Update: After the death toll was reported at 19 mid-Tuesday morning, authorities updated the number of lives lost to 21, WKRN's Josh Breslow reported. Sixteen people died in Putnam County, two in Wilson County, two in East Nashville and one in Benton County. The initially published story continues below.
Hours after a tornado ripped through Middle Tennessee, Tennessee Emergency Management Agency (TEMA) Community Relations Officer Maggie Hannan confirmed mid-Tuesday morning that the death toll has risen to 19. As emergency crews continue to assess the damage, which is spread across multiple miles and counties, it is possible that the death tool could continue to rise, Gov.
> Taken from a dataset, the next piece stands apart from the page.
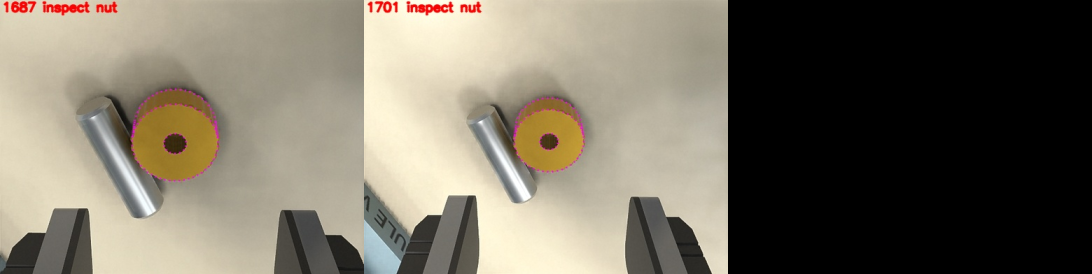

Bill Lee said at a morning press conference when the number of fatalities was still just in the single digits.
"There's a really good possibility that there may be more," Lee said, according to the Tennessean. "It's early yet."
Of the reported casualties, two occurred in Wilson County, where schools are now closed for the remainder of the week, two in the East Nashville neighborhood of Davidson County, and one in Benton County. The majority of the fatalities have occurred in Putnam County, with the death toll there currently sitting at 14 after having initially been reported as three earlier this morning.
"At approximately 2:00 AM CST, one confirmed tornado touched down between the city limits of Cookeville and Baxter," Putnam County officials wrote in a Facebook post prior to the news conference. "We have confirmed deaths possibly of 3 or more."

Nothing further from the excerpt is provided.